One of those complicated things that have been made simple by the work of great developers, installing Linux on your Chromebook is a great way expand its capabilities. Chrome OS is a flavor of Linux, but it's been trimmed down and many features have been removed. We're going to look at the simple (and in my opinion the best) way to build a dual-boot environment so you have both Chrome OS and Ubuntu LTS using David Schneider's excellent tool called crouton (Chromium OS Universal Chroot Environment).
You'll need to enable developer mode on your Chromebook. Older models had a physical switch you flipped, but most Chromebooks now have the option in the recovery menu. To get to the recovery menu and enable developer mode on your Chromebook:
- Back up your files. Changing to developer mode will erase all of your files and settings.
- Press the Escape and Refresh keys and hold them down and tap the power button.
- When you reboot to the Recovery your screen will tell you "Chrome OS is missing or damaged." Don't worry, you manually entered Recovery and nothing is missing or damaged.
- Press Control + D and read the screen. It will say "To turn OS Verification OFF, press ENTER." Press Enter to enable Developer mode.
- Your Chromebook will reboot and wipe the system. This can take up to 10 minutes.
You need to know that when you have developer mode enabled Google will offer no support and your Chromebook no longer performs software verification during boot. This makes things less secure than they were out of the box. While Developer mode is enabled the boot process is a little different. You will boot to a screen that lets you know OS verification is off. You can boot to Chrome right away by pressing Control+D or wait a few seconds and let it boot itself. You'll hear a loud beep before it boots if you let things wait.

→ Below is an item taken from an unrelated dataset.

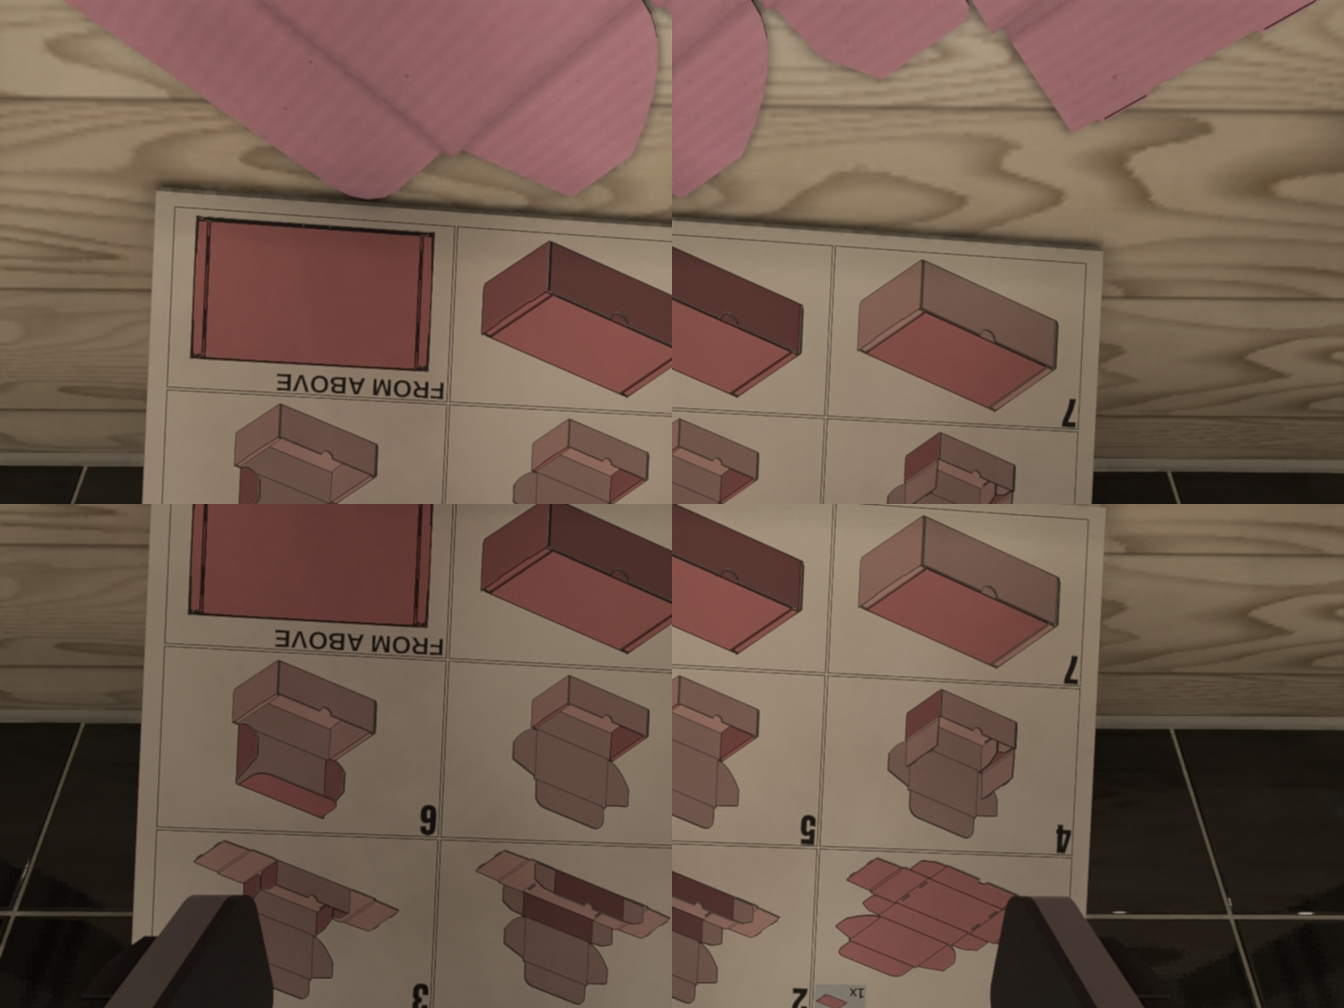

To install Ubuntu with crouton:
- Download crouton from its project page at GitHub and save it to your downloads folder.
- Open a terminal by pressing Ctrl+Alt+T
- Make that terminal a shell) by typing the word shell and pressing Enter.
- Run crouton to see the help files and examples by typing sh -e ~/Downloads/crouton.
You should read everything in crouton's documentation to help decide what you want to install along with the base software. A great starting point is the stable version of Ubuntu with Xfce as your desktop environment. Xfce is light and full-featured, and Windows or Mac users will find it familiar. To install Ubuntu stable with Xfce:
- In your terminal window type sudo sh ~/Downloads/crouton -t xfce to run crouton with the right parameters.
- Follow the on-screen prompts during the installation. This might take a while as you're downloading a lot of files.
- When everything is finished, type sudo startxfce4 to switch to your new operating system.
You can switch between Xfce and Chrome's desktop using Ctrl+Alt+Shift+Back and Ctrl+Alt+Shift+Forward. To quit Xfce completely, log out from the desktop option. When you want to run Ubuntu again, you'll need to open the terminal and make it a shell by using the steps above.
Chromebooks can be great computers on their own, but sometimes it's fun to try new things.
These are just a few of the neat tricks you can do with your new Chromebook. And like everything else, it may turn out that none of it is for you and you prefer things that just work as intended. That's cool, and sometimes when I'm staring at the screen of a device that won't boot, I'm right there with ya. Use the directions at the top of the page to go back to the out of the box experience.
Updated February 2018: This post has been updated with the most current information and links!